Здесь нетрудно усмотреть, переводя вопрос в плоскость философского дискурса, извечную проблему общего и индивидуального, проблему, которая, не будучи вполне осознанной, вновь остро заявила о себе в интеллигентском сознании с 60-х годов. Только на сей раз «общее» ассоциировалось с декларациями набивших оскомину идеологических клише, а не, скажем, с софиологией В. С. Соловьева или С. Н. Булгакова, тогда как «индивидуальное» воспринималось почти как и в начале века молодыми поэтами, восставшими против символистской «зауми».
Поэтому ценностный мир А. Ахматовой и О. Мандельштама, М. Цветаевой и Б. Пастернака, известного сперва (в годы хрущевской «оттепели») лишь немногим Н. Гумилева или широко популярного с послевоенных лет А. Вертинского воспринимался более непосредственно и органически, чем прозрения поэтов-символистов. Тем более, что на большинстве акмеистов лежал венец мученичества, а символисты, в особенности Вяч. Иванов, были с легкой руки Н. Я. Мандельштам, вдовы поэта, поставлены в ряд идейных предтеч коммунистического тоталитаризма (при том, что А. А. Блок и, тем более, патриарх русского символизма А. Я. Брюсов действительно признали большевиков и своим авторитетом способствовали легитимизации их власти). И уже потом, по А. Галичу, стало понятным, что в ту ночь «по скрипучему снегу, в трескучий мороз, // Не пришел, а ушел… Белый Христос»6
.При неискушенности в философской и богословской проблематике, сочетавшейся с высокой политизированностью негативистски настроенного (по отношению к существующему режиму и всей советской действительности) сознания, идейные альтернативы официальной, сконструированной на основании давно выхолощенных и изживших себя коммунистических лозунгов, идеологии полагались, в сущности, в той же плоскости, что и она сама.

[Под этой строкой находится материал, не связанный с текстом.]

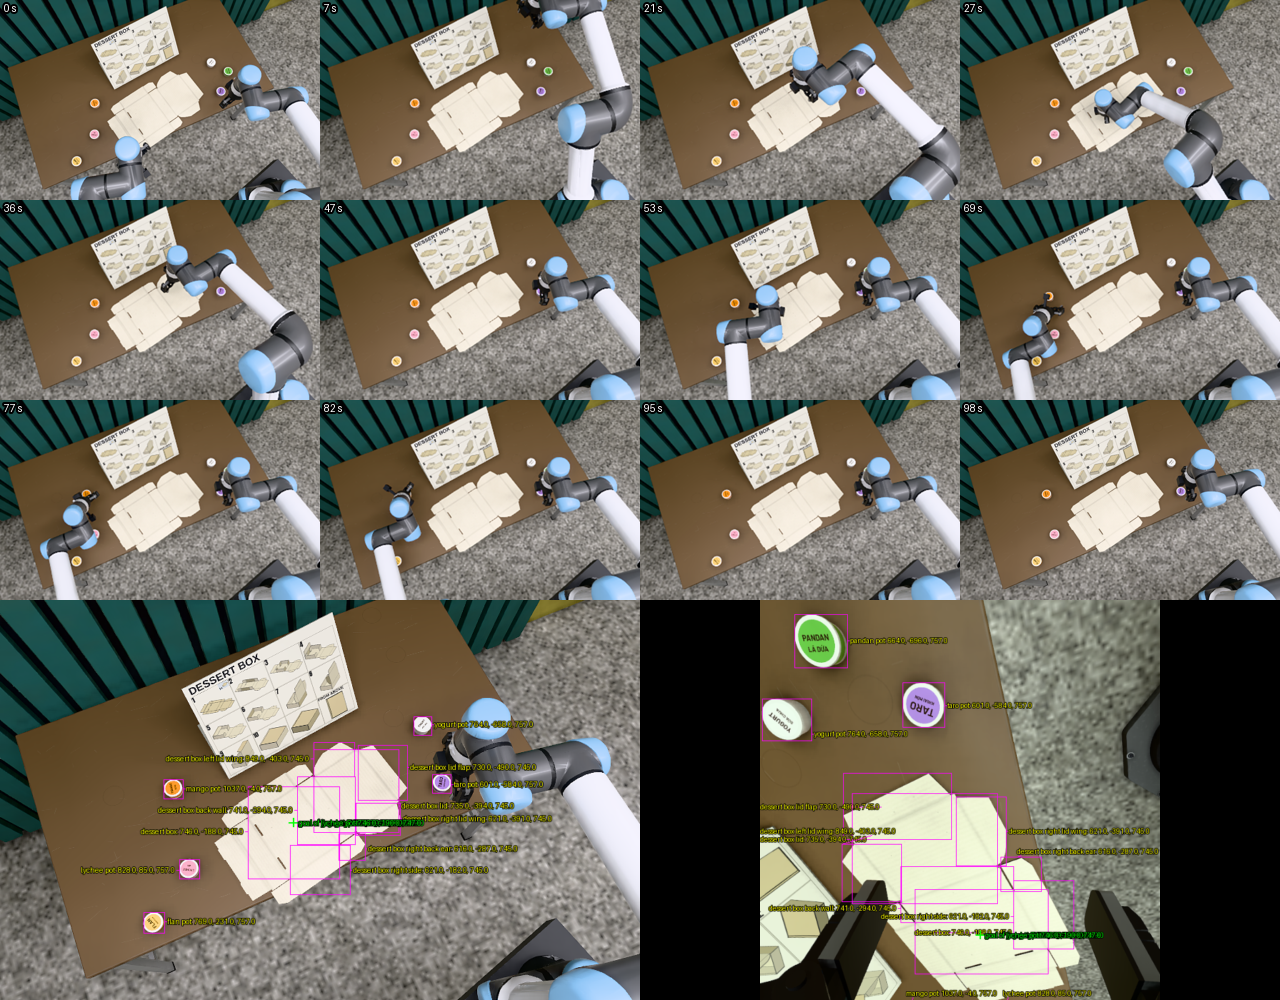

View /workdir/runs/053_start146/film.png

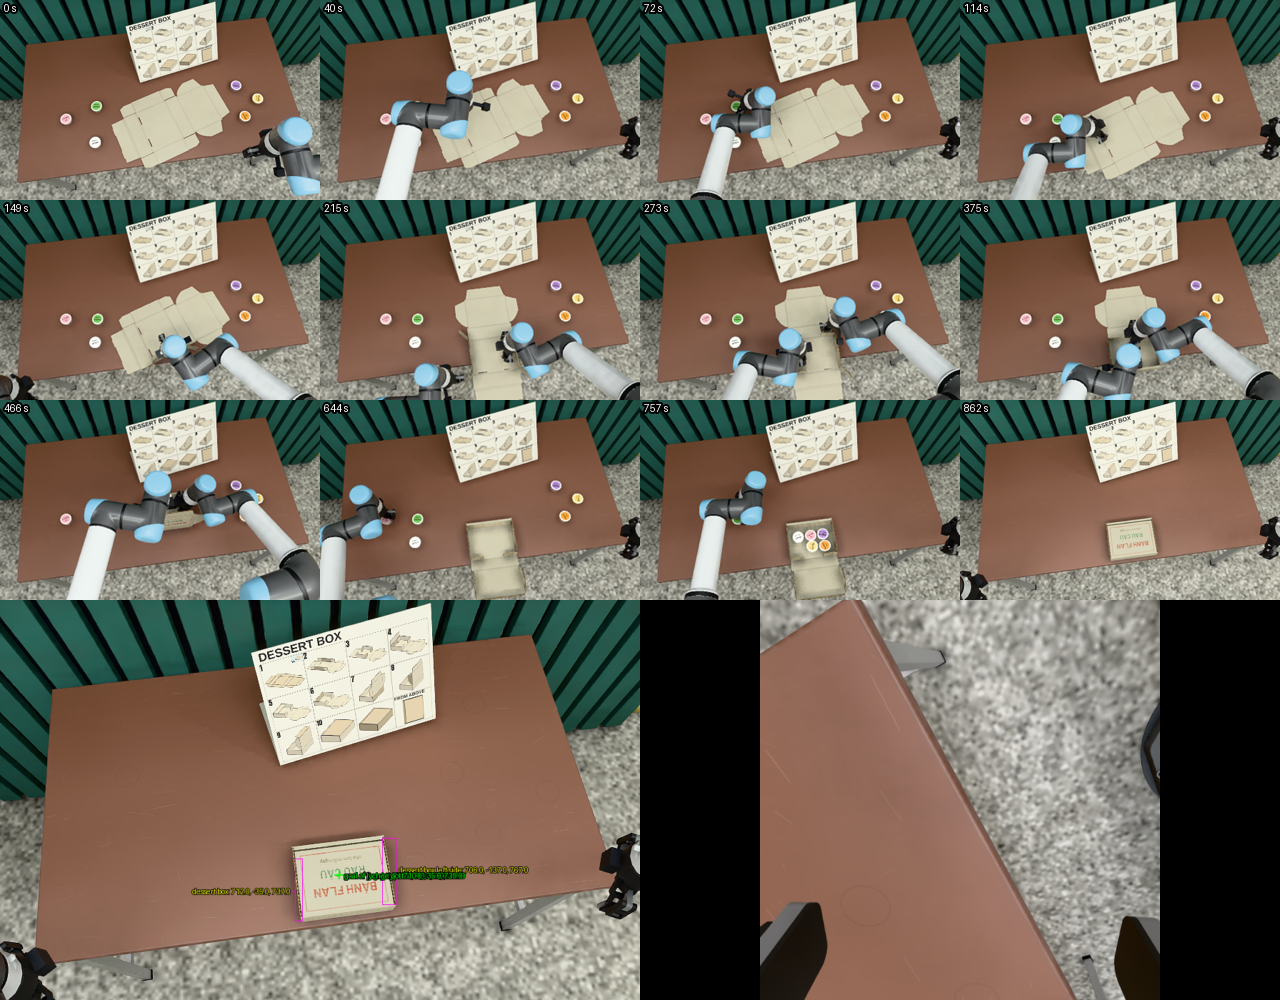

Это был широкий, но одномерный диапазон от космополитического гуманистического либерализма сахаровского толка до разнообразных (как по степени радикализма, так и, тем более, по этноцентрической доминанте) модификаций национализма, часто сопряженном с демонстративной декларированностью какой-либо конфессиональности. При этом религия последним раскрывалась в ее национально определенной форме, а не своим внутренним, общечеловеческим содержанием, определялась как «наша вера», что имманентно (в контексте националистического сознания) предполагало ее превосходство над иными верованиями. Привлекала не религиозная универсальность, а национальная идентичность определенной конфессии, которая, тем самым, редуцировалась до поверхностных, этнически маркированных форм, утрачивая свой основополагающий личностно-трансцендирующий вектор, направленный от сокровенных глубин индивидуального «Я» к сородственным ему сакральным безднам первореальности.
Безрелигиозное или профанированно-конфессиональное сознание преобладающей части диссидентской интеллигенции работало, в сущности, в той же плоскости, на тех же интеллектуальных частотах, в том же идейно-мировоззренческом диапазоне, что и официальная пропаганда, соотносясь с нею преимущественно по принципу отталкивания, отторжения и противопоставления. Их противоположность, как это видно сейчас, была противоположностью ря д опо л оженно стей.
Духовный поиск вращался, в сущности, в треугольнике между неокоммунизмом (отталкиваясь от лицемерно-официальной коммунистической идеологии, но определенное время искушаясь «аутентичным марксизмом»), национализмом и либерализмом, при различных вариантах их скрещивания между собой и (всех вместе) с содержательно аморфным, – таким же соблазнительным, как и неопределенным, – демократизмом.
В различное время и в разных регионах степень влиятельности неокоммунизма, национализма и либерализма были различными. Так, в 60-х гг. достаточное влияние имел неокоммунизм, подпитывавшийся «еврокоммунизмом» Ж. Марше и Э. Берлингуэра. Однако, трагическое окончание задушенной советскими танками «Пражской весны» со всей явственностью поставило под сомнение саму возможность построения «социализма с человеческим лицом».
Параллельно стали выдвигаться национально-почвеннические течения, глубоко укорененные в массовом сознании западноукраинского, литовского, латышского, эстонского, армянского или грузинского общества, но также актуализировавшиеся и в Приднепровской Украине, в России, Татарстане, Казахстане, среди депортированных крымских татар и других народов, не имевших или почти не имевших ранее опыта собственной национальной государственности.